Les réunions d’équipe sont inondées de tâches administratives et organisationnelles et laissent rarement place aux questions de fond : que voulons-nous pour les élèves ? Quels sont les savoirs à maitriser pour que nos établissements puissent « former des citoyens autonomes, responsables, entreprenants… et heureux » comme nous y enjoint Jérôme Saltet, directeur du groupe Play Bac et passionné par les questions éducatives. Soulever les questionnements, identifier les accords et les désaccords au sein d’une équipe constituent une condition sine qua non pour identifier ou non des hésitations et cela peut se faire lorsque les CPS sont au cœur du groupe.
Un professeur de mathématiques dans un collège costarmoricain, exprimait, lors d’une session, sa difficulté à proposer certaines modalités permettant de développer les CPS, à faire le choix d’un travail de recherche coopératif autour d’une notion et donc d’y consacrer trois séances au lieu d’une seule. Les échanges, et l’appui du chef d’établissement, ont permis de valider l’importance de développer les compétences de coopération, de réflexion et de prise de décision en groupe.
Dans ce même établissement, plusieurs semaines après une formation collective de deux jours balisée à la fin d’une année scolaire dans un lieu extérieur à l’établissement, je faisais un temps d’échange avec le directeur pour un bilan. Il a évoqué des « microchangements » positifs tant pour l’équipe que pour les élèves. Il observe une équipe plus soudée, dont les acteurs se soutiennent les uns les autres. Il constate des changements de postures, des enseignants faisant davantage preuve d’initiative ou prenant des responsabilités. Une dynamique d’entraide et de motivation s’est installée grâce, selon lui, à ces deux journées de formation ; un temps de respiration et de réflexion en équipe autour des enjeux pour l’éducation aujourd’hui.
Ainsi, à la rentrée, des projets ont été mis en place. Des enseignants ont exprimé leur volonté de développer le pouvoir d’agir des élèves en les impliquant concrètement. Ils se sont appuyés sur les questionnements et les motivations des élèves, ce qui a abouti à un podcast sur le développement durable. D’autres enseignants ont identifié leur besoin d’agir pour les élèves décrocheurs. Ils sont partis de leurs observations pour faire naitre chez ces élèves la motivation, donner du sens et faire du lien entre les apprentissages avec leur quotidien. Ils ont alors mis en place des ateliers, un mercredi par mois pour les élèves concernés avec des professionnels de l’artisanat.
Il me semble que tout ceci est une bonne illustration de « la force du collectif », présentée régulièrement notamment par Denis Cristol, chercheur associé au CREF (Centre de recherches éducation et formation) de l’université Paris Ouest Nanterre.

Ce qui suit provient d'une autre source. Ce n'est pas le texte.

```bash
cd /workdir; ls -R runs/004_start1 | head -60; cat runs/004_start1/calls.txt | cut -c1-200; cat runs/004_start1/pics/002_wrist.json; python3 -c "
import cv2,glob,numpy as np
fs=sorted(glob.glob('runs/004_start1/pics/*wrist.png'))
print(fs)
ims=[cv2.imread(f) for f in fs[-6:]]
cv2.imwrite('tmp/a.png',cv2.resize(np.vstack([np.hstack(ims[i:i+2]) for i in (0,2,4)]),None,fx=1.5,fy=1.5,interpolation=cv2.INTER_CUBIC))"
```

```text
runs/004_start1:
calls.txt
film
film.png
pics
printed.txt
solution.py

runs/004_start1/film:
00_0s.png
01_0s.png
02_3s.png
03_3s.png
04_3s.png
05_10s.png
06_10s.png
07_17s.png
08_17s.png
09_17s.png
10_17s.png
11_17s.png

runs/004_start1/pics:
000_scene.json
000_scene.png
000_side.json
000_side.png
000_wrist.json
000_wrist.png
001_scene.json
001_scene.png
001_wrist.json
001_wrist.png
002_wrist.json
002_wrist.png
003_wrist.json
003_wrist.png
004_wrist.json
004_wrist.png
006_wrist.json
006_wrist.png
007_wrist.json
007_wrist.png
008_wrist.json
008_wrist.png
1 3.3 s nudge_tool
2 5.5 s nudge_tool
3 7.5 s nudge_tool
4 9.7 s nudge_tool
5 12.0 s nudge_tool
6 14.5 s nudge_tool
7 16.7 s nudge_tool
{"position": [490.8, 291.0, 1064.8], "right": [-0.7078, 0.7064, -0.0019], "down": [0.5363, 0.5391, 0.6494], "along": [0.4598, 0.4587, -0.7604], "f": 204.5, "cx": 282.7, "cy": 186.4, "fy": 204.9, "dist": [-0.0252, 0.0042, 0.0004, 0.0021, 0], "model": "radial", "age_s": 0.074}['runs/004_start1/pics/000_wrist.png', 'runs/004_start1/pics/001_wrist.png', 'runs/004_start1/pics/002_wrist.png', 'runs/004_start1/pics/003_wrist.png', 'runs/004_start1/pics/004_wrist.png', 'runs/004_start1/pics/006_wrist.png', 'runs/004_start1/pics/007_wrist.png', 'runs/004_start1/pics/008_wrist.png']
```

Les solutions, les forces, les idées sont dans le groupe, quel qu’il soit. La formation permet cet espace-temps pour recenser, confronter, choisir et agir mais elle permet aussi un espace-temps pour que les idées, les talents de chacun, de chacune s’expriment. Ces temps sont féconds pour la dynamique de groupe, les projets futurs et pour construire l’école de demain.